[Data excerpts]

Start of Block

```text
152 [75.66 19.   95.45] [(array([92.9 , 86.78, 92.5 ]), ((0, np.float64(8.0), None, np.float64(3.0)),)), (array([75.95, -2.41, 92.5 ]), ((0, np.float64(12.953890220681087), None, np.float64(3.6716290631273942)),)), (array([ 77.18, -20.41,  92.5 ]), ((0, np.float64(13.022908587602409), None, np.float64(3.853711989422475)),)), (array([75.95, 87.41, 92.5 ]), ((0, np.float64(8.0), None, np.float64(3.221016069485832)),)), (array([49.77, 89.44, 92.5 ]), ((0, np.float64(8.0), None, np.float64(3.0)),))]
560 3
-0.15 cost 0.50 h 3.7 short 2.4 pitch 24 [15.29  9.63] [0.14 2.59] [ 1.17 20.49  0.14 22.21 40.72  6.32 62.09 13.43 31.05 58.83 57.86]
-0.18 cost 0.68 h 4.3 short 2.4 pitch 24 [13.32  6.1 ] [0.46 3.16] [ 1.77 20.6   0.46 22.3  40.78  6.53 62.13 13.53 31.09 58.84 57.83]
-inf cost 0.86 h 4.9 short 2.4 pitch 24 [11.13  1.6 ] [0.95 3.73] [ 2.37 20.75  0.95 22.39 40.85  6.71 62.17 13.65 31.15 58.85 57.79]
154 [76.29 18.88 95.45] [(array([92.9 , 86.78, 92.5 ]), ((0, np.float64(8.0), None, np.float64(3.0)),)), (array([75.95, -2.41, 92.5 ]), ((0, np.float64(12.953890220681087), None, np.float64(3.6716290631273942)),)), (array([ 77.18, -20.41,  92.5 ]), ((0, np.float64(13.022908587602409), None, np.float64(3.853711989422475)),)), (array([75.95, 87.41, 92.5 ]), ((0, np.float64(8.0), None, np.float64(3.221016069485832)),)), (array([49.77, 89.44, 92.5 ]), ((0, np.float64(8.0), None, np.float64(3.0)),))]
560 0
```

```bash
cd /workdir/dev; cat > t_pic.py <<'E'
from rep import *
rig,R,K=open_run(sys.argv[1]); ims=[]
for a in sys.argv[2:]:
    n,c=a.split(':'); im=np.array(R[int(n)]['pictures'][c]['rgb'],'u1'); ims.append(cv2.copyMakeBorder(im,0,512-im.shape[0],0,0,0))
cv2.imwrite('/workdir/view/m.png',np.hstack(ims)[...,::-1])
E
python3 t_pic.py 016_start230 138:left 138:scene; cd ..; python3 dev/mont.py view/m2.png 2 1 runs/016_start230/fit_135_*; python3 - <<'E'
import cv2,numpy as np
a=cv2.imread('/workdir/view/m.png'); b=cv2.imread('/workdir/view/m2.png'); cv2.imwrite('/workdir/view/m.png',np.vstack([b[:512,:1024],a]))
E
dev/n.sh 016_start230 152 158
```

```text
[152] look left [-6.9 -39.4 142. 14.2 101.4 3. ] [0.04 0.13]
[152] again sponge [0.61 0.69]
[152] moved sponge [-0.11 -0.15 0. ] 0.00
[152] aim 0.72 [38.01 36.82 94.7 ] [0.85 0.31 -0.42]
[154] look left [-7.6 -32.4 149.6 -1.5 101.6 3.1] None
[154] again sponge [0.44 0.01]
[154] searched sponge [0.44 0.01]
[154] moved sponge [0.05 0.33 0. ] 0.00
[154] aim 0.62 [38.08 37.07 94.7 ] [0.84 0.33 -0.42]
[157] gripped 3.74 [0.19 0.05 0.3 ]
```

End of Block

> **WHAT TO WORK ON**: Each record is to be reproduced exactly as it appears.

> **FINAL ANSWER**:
```text
152 [75.66 19.   95.45] [(array([92.9 , 86.78, 92.5 ]), ((0, np.float64(8.0), None, np.float64(3.0)),)), (array([75.95, -2.41, 92.5 ]), ((0, np.float64(12.953890220681087), None, np.float64(3.6716290631273942)),)), (array([ 77.18, -20.41,  92.5 ]), ((0, np.float64(13.022908587602409), None, np.float64(3.853711989422475)),)), (array([75.95, 87.41, 92.5 ]), ((0, np.float64(8.0), None, np.float64(3.221016069485832)),)), (array([49.77, 89.44, 92.5 ]), ((0, np.float64(8.0), None, np.float64(3.0)),))]
560 3
-0.15 cost 0.50 h 3.7 short 2.4 pitch 24 [15.29  9.63] [0.14 2.59] [ 1.17 20.49  0.14 22.21 40.72  6.32 62.09 13.43 31.05 58.83 57.86]
-0.18 cost 0.68 h 4.3 short 2.4 pitch 24 [13.32  6.1 ] [0.46 3.16] [ 1.77 20.6   0.46 22.3  40.78  6.53 62.13 13.53 31.09 58.84 57.83]
-inf cost 0.86 h 4.9 short 2.4 pitch 24 [11.13  1.6 ] [0.95 3.73] [ 2.37 20.75  0.95 22.39 40.85  6.71 62.17 13.65 31.15 58.85 57.79]
154 [76.29 18.88 95.45] [(array([92.9 , 86.78, 92.5 ]), ((0, np.float64(8.0), None, np.float64(3.0)),)), (array([75.95, -2.41, 92.5 ]), ((0, np.float64(12.953890220681087), None, np.float64(3.6716290631273942)),)), (array([ 77.18, -20.41,  92.5 ]), ((0, np.float64(13.022908587602409), None, np.float64(3.853711989422475)),)), (array([75.95, 87.41, 92.5 ]), ((0, np.float64(8.0), None, np.float64(3.221016069485832)),)), (array([49.77, 89.44, 92.5 ]), ((0, np.float64(8.0), None, np.float64(3.0)),))]
560 0
```

```bash
cd /workdir/dev; cat > t_pic.py <<'E'
from rep import *
rig,R,K=open_run(sys.argv[1]); ims=[]
for a in sys.argv[2:]:
    n,c=a.split(':'); im=np.array(R[int(n)]['pictures'][c]['rgb'],'u1'); ims.append(cv2.copyMakeBorder(im,0,512-im.shape[0],0,0,0))
cv2.imwrite('/workdir/view/m.png',np.hstack(ims)[...,::-1])
E
python3 t_pic.py 016_start230 138:left 138:scene; cd ..; python3 dev/mont.py view/m2.png 2 1 runs/016_start230/fit_135_*; python3 - <<'E'
import cv2,numpy as np
a=cv2.imread('/workdir/view/m.png'); b=cv2.imread('/workdir/view/m2.png'); cv2.imwrite('/workdir/view/m.png',np.vstack([b[:512,:1024],a]))
E
dev/n.sh 016_start230 152 158
```

```text
[152] look left [-6.9 -39.4 142. 14.2 101.4 3. ] [0.04 0.13]
[152] again sponge [0.61 0.69]
[152] moved sponge [-0.11 -0.15 0. ] 0.00
[152] aim 0.72 [38.01 36.82 94.7 ] [0.85 0.31 -0.42]
[154] look left [-7.6 -32.4 149.6 -1.5 101.6 3.1] None
[154] again sponge [0.44 0.01]
[154] searched sponge [0.44 0.01]
[154] moved sponge [0.05 0.33 0. ] 0.00
[154] aim 0.62 [38.08 37.07 94.7 ] [0.84 0.33 -0.42]
[157] gripped 3.74 [0.19 0.05 0.3 ]
```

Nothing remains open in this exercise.